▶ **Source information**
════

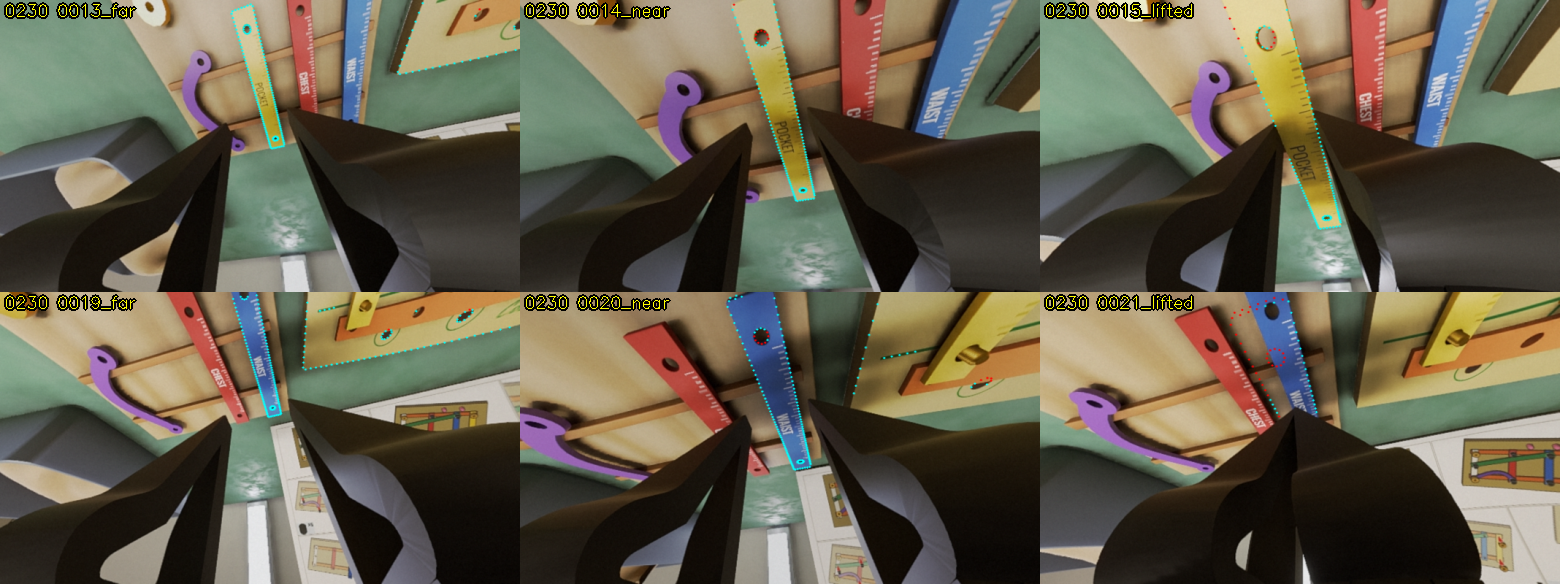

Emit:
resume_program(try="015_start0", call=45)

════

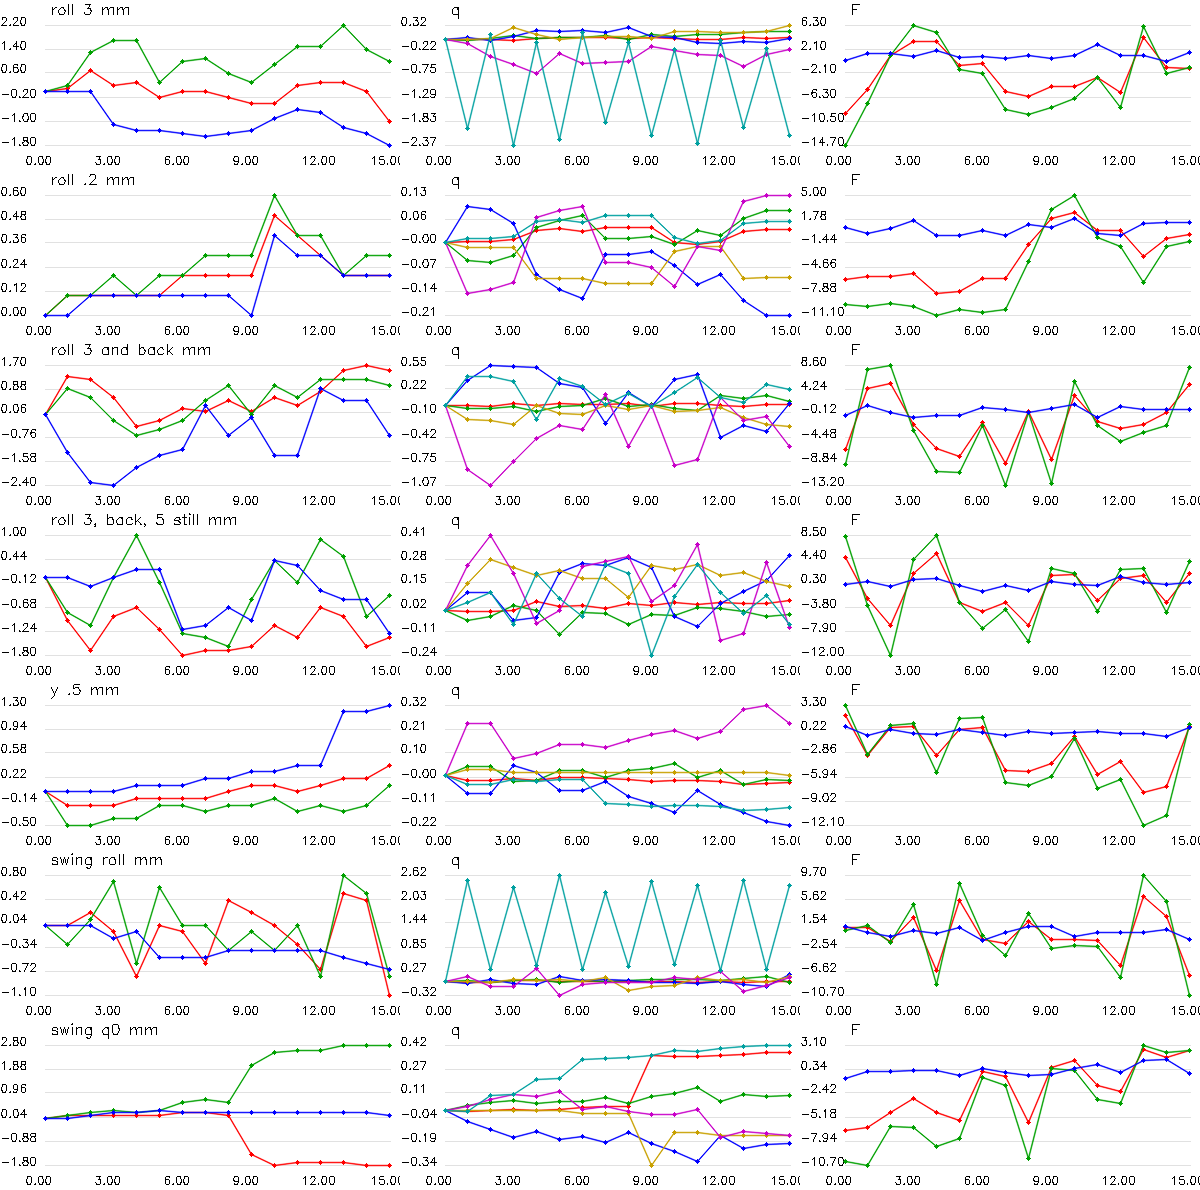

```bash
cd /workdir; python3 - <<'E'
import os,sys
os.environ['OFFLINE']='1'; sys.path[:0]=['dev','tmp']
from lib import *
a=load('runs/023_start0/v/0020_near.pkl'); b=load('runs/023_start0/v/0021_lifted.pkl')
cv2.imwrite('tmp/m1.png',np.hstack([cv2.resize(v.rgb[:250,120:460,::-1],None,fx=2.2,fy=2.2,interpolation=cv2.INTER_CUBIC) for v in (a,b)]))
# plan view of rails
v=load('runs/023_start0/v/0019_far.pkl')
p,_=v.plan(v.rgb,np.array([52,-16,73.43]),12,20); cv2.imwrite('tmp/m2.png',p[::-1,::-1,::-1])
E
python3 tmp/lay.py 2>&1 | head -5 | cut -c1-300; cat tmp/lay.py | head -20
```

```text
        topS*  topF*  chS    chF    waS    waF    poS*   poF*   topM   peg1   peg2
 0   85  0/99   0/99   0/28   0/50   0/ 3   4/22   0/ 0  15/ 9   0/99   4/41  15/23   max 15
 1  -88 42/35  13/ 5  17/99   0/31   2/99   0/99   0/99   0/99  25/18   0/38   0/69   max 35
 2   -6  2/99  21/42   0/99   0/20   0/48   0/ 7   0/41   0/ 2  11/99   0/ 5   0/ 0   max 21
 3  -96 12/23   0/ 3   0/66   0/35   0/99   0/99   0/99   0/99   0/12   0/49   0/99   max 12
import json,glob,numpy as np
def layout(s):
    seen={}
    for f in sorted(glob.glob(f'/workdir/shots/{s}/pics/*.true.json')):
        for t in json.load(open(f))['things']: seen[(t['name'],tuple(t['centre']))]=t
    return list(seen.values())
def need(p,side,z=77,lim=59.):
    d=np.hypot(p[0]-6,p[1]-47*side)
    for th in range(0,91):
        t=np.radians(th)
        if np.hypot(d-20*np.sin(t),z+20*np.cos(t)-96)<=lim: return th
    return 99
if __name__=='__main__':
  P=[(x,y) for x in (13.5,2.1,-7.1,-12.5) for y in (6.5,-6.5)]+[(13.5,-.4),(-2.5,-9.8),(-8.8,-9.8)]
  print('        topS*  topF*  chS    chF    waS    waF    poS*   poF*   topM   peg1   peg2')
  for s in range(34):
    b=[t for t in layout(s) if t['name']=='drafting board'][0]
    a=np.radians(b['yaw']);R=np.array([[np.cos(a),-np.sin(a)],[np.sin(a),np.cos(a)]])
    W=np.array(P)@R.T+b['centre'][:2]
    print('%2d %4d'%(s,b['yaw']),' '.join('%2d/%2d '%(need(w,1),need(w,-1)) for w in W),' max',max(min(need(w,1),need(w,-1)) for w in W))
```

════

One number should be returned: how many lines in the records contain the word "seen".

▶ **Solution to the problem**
3